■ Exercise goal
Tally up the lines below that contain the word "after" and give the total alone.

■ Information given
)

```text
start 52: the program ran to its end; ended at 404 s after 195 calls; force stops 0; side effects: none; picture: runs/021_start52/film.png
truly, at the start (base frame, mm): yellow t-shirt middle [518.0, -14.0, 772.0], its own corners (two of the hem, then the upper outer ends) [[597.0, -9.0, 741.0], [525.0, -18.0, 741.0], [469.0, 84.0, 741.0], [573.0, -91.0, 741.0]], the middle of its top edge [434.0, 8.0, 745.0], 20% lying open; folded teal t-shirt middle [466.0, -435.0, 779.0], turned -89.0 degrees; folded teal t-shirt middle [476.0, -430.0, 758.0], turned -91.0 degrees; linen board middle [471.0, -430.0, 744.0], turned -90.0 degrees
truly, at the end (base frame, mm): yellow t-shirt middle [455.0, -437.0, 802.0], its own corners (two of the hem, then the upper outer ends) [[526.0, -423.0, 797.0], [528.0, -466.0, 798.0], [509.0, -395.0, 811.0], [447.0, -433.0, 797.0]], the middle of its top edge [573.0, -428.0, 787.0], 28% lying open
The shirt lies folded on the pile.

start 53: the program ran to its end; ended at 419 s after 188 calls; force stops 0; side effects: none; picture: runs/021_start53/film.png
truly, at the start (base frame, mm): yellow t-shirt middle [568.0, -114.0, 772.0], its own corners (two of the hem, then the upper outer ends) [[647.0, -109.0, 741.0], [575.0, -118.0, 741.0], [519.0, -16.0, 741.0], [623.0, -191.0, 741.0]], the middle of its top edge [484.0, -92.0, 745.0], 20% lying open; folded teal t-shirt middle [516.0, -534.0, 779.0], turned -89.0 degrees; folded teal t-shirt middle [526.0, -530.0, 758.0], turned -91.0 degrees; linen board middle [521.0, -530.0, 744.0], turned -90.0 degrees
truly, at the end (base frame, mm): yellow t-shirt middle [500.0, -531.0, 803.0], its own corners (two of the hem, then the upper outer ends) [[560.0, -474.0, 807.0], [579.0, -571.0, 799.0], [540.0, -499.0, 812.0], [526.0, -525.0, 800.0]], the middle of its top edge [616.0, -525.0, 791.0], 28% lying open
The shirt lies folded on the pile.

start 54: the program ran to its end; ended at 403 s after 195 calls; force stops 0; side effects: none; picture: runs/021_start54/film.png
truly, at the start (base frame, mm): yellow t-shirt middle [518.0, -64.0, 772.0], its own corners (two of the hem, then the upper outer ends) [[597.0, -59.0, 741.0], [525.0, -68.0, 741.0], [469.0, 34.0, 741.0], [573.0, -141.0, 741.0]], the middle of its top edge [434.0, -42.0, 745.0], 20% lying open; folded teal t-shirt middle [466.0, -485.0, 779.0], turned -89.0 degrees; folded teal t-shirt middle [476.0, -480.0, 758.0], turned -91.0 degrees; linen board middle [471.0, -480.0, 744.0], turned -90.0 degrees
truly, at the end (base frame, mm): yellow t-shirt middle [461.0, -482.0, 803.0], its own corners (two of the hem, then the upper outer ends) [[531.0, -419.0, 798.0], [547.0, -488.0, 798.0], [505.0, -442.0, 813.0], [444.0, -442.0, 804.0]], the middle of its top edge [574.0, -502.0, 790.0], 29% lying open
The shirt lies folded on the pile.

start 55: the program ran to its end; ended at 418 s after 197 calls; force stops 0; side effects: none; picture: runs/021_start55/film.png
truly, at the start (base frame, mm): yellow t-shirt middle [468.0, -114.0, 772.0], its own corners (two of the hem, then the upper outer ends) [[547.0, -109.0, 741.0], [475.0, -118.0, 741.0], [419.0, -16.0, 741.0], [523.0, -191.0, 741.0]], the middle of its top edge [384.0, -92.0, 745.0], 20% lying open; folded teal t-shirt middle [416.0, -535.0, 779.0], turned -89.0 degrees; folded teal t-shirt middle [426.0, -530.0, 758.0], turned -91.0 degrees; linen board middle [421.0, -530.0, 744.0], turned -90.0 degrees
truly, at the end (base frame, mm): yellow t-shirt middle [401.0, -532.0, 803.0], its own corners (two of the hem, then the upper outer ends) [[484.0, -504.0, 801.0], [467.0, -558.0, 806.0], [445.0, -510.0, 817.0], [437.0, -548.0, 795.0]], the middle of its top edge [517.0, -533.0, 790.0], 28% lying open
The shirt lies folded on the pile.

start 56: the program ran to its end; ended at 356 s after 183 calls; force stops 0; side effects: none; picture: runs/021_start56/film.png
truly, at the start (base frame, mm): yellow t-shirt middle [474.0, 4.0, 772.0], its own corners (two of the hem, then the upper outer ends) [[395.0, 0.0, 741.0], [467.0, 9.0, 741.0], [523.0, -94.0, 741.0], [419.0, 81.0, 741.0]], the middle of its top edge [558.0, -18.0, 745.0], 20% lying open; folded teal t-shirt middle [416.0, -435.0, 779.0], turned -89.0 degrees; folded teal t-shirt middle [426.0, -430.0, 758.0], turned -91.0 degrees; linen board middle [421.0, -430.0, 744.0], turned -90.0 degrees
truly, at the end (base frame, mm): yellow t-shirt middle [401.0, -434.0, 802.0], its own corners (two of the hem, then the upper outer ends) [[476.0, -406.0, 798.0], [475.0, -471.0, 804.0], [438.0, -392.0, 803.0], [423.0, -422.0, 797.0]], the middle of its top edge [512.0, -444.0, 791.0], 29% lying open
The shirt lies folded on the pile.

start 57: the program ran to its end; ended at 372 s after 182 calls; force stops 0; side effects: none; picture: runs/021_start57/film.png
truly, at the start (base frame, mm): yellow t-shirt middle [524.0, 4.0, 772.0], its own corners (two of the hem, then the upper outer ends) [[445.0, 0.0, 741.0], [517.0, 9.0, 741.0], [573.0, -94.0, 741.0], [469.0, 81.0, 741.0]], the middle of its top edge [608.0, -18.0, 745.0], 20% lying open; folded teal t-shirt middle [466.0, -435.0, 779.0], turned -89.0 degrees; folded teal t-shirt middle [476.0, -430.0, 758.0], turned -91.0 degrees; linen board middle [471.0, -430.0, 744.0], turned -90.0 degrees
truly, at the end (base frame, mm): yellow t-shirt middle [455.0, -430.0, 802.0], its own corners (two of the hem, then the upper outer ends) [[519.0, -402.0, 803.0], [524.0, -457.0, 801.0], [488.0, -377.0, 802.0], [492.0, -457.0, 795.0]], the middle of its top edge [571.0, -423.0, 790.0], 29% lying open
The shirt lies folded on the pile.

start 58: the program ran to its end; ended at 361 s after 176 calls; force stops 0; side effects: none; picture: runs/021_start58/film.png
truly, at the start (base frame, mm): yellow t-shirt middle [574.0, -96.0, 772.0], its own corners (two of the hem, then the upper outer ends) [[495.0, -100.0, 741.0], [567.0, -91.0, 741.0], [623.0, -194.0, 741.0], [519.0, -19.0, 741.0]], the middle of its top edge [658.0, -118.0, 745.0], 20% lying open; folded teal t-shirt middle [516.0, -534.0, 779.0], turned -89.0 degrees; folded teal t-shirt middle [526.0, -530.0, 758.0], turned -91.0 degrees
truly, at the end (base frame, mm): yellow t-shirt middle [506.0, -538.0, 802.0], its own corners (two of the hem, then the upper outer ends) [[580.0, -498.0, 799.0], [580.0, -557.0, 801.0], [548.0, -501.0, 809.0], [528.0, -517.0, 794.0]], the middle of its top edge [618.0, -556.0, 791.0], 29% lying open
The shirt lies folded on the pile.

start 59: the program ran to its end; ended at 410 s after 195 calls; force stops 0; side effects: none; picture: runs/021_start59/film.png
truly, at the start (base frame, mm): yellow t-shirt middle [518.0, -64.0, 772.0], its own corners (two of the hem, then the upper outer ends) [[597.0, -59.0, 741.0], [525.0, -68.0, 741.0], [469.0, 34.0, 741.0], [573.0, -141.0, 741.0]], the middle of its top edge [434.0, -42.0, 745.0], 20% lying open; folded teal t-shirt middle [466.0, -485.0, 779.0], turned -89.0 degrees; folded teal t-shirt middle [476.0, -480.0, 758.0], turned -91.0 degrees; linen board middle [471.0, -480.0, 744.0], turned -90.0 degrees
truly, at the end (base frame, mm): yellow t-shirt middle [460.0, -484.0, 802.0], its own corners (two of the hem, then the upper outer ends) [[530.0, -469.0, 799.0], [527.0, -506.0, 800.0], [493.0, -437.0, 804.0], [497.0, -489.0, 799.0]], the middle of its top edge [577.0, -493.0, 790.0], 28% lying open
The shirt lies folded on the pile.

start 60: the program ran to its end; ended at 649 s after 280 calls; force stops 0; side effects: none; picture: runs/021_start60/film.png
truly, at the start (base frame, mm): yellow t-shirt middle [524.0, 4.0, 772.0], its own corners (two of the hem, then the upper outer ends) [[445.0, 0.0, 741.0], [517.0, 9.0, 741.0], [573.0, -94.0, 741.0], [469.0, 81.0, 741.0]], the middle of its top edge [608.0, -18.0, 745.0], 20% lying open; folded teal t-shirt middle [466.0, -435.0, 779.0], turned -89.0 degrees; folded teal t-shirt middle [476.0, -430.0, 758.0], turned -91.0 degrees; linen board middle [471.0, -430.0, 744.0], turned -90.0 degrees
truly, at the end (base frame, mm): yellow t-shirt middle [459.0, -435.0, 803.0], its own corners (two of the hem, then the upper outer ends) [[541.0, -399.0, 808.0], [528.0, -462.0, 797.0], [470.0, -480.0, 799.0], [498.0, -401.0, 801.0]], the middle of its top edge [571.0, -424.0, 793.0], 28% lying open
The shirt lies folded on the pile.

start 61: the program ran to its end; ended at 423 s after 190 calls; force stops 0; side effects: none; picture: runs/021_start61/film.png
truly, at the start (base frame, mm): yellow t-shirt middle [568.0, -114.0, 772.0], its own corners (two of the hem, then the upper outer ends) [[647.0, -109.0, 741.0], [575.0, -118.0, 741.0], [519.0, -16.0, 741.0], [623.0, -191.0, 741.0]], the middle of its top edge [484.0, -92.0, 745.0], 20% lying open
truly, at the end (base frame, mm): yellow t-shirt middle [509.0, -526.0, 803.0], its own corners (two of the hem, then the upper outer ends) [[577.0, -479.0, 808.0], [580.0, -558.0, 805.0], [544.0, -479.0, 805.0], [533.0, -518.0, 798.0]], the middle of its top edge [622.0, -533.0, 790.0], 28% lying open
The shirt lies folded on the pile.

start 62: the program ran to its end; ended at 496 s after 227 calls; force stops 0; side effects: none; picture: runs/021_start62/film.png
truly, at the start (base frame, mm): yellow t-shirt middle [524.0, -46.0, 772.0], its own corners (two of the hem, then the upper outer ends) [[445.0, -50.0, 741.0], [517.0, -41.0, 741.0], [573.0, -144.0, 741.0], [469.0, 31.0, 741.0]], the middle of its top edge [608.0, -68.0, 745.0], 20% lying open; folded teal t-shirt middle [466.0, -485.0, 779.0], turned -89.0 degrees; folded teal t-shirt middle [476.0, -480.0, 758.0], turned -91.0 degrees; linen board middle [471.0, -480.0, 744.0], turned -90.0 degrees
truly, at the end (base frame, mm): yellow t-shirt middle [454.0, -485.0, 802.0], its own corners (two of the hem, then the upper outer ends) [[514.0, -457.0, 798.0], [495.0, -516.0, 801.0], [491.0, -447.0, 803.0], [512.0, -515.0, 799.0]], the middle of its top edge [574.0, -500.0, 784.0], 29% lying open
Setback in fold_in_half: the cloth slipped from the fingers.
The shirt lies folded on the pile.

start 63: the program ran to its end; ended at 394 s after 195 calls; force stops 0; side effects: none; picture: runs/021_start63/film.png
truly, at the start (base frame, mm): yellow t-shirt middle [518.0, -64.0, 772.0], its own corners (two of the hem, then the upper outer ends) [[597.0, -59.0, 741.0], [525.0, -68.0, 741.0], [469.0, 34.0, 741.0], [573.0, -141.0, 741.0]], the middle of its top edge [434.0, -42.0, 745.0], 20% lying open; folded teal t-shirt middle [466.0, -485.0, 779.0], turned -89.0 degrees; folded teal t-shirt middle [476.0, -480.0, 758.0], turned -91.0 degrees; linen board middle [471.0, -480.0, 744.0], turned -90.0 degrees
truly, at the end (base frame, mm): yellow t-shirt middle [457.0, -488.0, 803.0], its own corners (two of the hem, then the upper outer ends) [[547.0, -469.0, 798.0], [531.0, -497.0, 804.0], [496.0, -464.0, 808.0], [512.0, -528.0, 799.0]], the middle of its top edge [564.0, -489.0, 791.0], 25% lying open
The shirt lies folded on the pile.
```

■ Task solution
12